Geh-Café: Mit Frauenpower ins klima- und zukunftsfitte Favoriten

Die diesjährige Geh-Café Saison startete früher als sonst, und zwar mit einer Spezial-Ausgabe im Rahmen der ersten Wiener Frauenwoche. Hierfür führte Stadtplanerin Dr. Julia Girardi-Hoog als Guide durch Favoriten und machte mit den Teilnehmer:innen eine kleine Zeitreise durch die „viertgrößte Stadt“ Österreichs.

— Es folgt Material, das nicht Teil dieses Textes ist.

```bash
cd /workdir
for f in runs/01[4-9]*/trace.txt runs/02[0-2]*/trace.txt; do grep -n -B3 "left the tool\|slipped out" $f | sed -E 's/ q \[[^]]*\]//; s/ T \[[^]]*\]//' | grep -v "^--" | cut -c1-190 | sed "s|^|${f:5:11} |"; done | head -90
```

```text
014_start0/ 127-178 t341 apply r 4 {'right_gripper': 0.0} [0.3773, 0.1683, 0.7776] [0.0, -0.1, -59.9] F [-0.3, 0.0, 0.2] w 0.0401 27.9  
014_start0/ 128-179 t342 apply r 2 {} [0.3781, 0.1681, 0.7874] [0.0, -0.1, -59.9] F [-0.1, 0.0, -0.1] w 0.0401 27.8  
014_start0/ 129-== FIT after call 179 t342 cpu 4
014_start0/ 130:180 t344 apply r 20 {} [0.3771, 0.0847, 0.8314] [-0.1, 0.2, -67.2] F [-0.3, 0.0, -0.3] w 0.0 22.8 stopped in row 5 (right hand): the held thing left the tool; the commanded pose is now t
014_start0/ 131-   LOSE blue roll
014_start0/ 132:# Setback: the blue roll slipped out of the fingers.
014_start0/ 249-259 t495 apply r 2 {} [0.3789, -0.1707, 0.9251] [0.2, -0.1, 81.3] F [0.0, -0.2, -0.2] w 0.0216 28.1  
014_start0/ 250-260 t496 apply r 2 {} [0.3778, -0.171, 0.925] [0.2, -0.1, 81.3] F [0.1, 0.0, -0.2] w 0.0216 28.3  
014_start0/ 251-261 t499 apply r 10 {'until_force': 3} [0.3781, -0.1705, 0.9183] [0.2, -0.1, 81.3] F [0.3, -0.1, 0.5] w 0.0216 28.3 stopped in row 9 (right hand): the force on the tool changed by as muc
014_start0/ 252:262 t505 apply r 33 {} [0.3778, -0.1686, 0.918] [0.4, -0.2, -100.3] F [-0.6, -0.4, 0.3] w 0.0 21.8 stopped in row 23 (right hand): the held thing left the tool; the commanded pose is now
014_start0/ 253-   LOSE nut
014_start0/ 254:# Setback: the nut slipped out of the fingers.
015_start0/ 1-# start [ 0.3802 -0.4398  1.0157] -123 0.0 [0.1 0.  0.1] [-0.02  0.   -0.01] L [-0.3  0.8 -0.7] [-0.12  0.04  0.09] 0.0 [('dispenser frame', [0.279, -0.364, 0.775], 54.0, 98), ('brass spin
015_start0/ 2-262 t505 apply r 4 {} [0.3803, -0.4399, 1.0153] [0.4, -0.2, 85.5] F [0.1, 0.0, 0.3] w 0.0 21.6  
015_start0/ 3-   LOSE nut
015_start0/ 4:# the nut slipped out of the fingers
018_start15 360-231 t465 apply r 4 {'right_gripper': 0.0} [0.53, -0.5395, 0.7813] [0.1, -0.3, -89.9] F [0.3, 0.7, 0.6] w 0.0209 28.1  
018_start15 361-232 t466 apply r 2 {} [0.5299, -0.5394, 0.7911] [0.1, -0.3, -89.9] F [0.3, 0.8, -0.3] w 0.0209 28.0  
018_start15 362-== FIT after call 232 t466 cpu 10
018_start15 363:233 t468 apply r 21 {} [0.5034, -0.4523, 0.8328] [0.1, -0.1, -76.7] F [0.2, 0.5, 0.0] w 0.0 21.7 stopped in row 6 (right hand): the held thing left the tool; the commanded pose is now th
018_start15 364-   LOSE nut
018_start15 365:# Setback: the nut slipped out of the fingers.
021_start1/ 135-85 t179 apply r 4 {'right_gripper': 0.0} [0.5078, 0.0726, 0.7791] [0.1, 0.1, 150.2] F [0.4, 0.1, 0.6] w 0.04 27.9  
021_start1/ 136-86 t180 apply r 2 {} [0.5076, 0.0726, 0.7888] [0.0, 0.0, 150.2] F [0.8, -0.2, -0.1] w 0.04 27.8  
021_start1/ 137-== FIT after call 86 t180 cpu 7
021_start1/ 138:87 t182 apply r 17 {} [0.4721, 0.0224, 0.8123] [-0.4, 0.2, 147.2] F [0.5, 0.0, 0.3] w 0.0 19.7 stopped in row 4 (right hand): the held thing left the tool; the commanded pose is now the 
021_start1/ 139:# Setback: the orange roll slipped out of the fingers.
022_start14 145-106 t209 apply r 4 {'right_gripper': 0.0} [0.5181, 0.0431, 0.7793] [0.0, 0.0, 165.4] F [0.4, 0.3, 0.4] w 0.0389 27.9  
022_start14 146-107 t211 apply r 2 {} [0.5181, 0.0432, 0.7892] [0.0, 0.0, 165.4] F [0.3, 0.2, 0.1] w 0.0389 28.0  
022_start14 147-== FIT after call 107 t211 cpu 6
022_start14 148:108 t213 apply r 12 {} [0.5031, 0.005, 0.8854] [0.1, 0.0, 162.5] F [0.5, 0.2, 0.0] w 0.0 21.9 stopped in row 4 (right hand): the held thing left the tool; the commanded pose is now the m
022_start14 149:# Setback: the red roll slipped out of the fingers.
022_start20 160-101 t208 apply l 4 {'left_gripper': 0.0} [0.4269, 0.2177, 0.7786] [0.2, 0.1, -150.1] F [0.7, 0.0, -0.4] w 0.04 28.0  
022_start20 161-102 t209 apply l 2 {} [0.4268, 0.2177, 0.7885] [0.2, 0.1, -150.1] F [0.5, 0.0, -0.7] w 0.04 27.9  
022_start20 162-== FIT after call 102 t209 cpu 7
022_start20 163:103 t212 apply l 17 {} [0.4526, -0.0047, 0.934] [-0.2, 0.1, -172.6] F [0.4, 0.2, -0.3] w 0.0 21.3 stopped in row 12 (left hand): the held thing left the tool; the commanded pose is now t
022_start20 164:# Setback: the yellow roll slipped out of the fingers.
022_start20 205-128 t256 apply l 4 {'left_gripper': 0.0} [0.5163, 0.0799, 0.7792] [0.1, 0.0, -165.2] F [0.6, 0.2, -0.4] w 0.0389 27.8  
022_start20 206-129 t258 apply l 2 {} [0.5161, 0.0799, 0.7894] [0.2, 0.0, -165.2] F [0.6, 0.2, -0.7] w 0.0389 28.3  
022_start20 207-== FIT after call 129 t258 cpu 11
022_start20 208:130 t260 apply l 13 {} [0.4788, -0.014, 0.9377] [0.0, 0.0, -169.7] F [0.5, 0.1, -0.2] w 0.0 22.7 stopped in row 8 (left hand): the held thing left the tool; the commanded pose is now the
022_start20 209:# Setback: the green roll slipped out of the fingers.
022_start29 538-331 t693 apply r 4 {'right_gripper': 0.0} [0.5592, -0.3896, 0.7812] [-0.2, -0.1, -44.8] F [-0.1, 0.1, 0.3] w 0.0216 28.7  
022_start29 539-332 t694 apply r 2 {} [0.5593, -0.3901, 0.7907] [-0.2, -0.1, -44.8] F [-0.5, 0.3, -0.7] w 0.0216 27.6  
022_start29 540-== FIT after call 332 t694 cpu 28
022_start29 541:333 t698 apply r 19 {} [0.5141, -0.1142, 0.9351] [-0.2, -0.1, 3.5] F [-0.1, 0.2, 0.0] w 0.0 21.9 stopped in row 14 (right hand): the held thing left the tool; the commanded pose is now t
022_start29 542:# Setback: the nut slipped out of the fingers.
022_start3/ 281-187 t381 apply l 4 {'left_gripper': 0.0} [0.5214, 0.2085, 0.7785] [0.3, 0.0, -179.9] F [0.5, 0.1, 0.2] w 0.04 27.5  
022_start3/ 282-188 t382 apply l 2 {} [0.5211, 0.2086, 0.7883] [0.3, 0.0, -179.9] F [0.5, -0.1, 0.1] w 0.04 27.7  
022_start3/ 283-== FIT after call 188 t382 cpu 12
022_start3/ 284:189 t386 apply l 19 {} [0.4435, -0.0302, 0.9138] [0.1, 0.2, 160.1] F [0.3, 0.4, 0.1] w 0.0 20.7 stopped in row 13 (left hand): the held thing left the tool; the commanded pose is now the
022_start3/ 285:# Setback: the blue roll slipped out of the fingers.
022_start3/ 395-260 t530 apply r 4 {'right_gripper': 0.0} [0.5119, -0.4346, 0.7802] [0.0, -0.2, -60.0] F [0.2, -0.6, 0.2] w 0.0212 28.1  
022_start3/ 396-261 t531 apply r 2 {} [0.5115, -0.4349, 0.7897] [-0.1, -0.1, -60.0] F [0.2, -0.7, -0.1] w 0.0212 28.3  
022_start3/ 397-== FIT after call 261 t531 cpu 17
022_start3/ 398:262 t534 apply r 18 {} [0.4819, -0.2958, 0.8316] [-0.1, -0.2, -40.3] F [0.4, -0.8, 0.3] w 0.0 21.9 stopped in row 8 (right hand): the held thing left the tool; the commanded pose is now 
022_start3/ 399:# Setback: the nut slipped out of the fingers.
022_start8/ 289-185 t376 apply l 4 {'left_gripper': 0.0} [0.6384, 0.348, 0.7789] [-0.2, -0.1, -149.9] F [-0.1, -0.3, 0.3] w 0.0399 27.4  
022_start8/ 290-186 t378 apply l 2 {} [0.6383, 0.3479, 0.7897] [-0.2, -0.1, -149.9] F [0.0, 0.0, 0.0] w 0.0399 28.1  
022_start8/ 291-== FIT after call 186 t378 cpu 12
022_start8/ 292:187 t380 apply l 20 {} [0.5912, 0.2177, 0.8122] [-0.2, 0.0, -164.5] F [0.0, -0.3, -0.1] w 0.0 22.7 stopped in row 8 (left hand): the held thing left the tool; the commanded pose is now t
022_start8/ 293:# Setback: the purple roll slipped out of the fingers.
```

Der inhaltliche Schwerpunkt lag, passend zur Wiener Frauenwoche, auf gendergerechter Stadtplanung (auch „Gender Planning“ genannt). Dabei wird bei der Stadtplanung auf die individuellen Bedürfnisse aller Geschlechter Rücksicht genommen. In Wien ist es mittlerweile Teil der offiziellen Verkehrs- und Stadtplanung. „Favoriten hat sich sehr gewandelt, von einem Arbeiterbezirk zu einem jungen, aufstrebenden Bezirk“ – mit diesem Satz zur Entwicklung von Favoriten startete Dr. Julia Girardi-Hoog am Reumannplatz in das erste Geh-Café des Jahres, das am 6. März durch den zehnten Bezirk führte.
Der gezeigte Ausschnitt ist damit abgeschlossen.